Saturday, 7 March 2026

Isabelle Stengers is generally critical of instrumentalism, though her position is more nuanced than a simple rejection. Her work in the Philosophy of Science argues that reducing science to a mere instrument for prediction, control, or technological application misunderstands how scientific practices actually produce knowledge.

Below are the key elements of her view.


1. What “Instrumentalism” Means in This Context

Instrumentalism—here referring to the philosophical position Instrumentalism—treats scientific theories as tools for predicting and manipulating phenomena, rather than as attempts to describe reality.

In an instrumentalist view:

  • Scientific theories are useful models.

  • Their value lies in successful prediction or practical control.

  • Whether they are “true” descriptions of the world is considered irrelevant.


2. Stengers’ Main Concern: Instrumentalism Flattens Science

Stengers argues that instrumentalism oversimplifies what scientists actually do.

For her, science is not merely about producing tools. It involves:

  • creating new ways of posing problems

  • establishing constraints imposed by phenomena

  • developing experimental practices that force researchers to respond to the world

She often describes science as a process where nature “answers back.”

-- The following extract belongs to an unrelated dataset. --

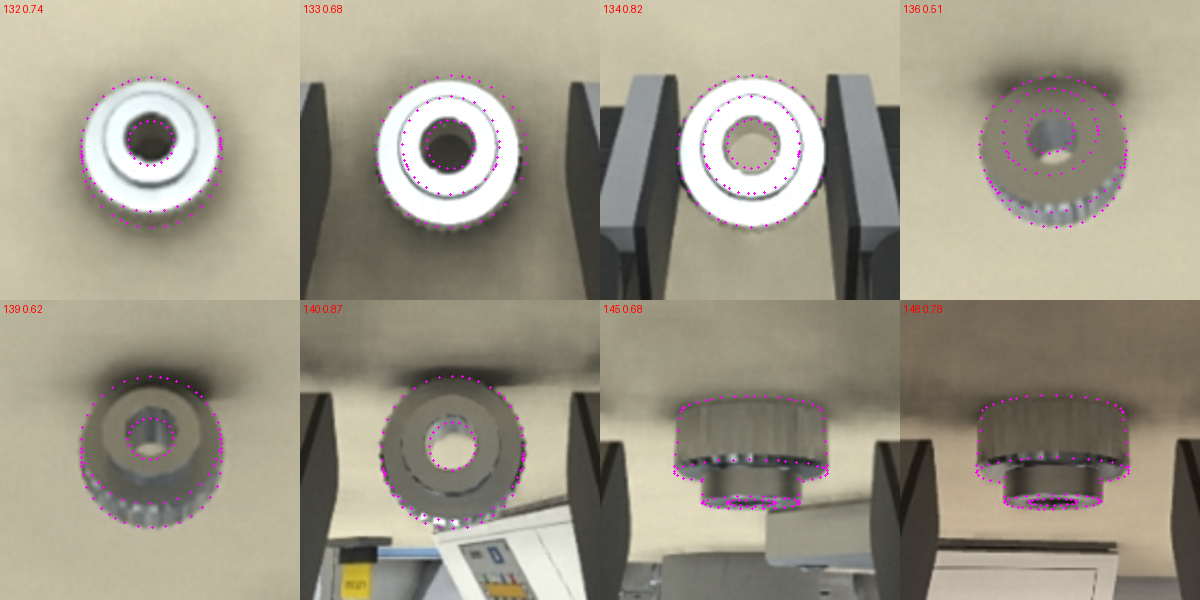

In other words, scientific practice is not purely instrumental manipulation; it involves being forced to acknowledge something real and resistant in the world.


3. Her Idea of “Reciprocal Capture”

A recurring idea in Stengers’ philosophy is that scientific knowledge emerges through what she calls reciprocal capture between:

  • researchers

  • instruments

  • theories

  • phenomena

Scientists attempt to control or isolate phenomena, but those phenomena also constrain and reshape the scientists’ theories.

This makes science neither:

  • pure discovery of objective truth
    nor

  • mere instrumental manipulation.

Instead, it is a negotiated process between humans and the world.


4. The Political Problem with Instrumentalism

Stengers is also concerned about the political consequences of instrumental thinking.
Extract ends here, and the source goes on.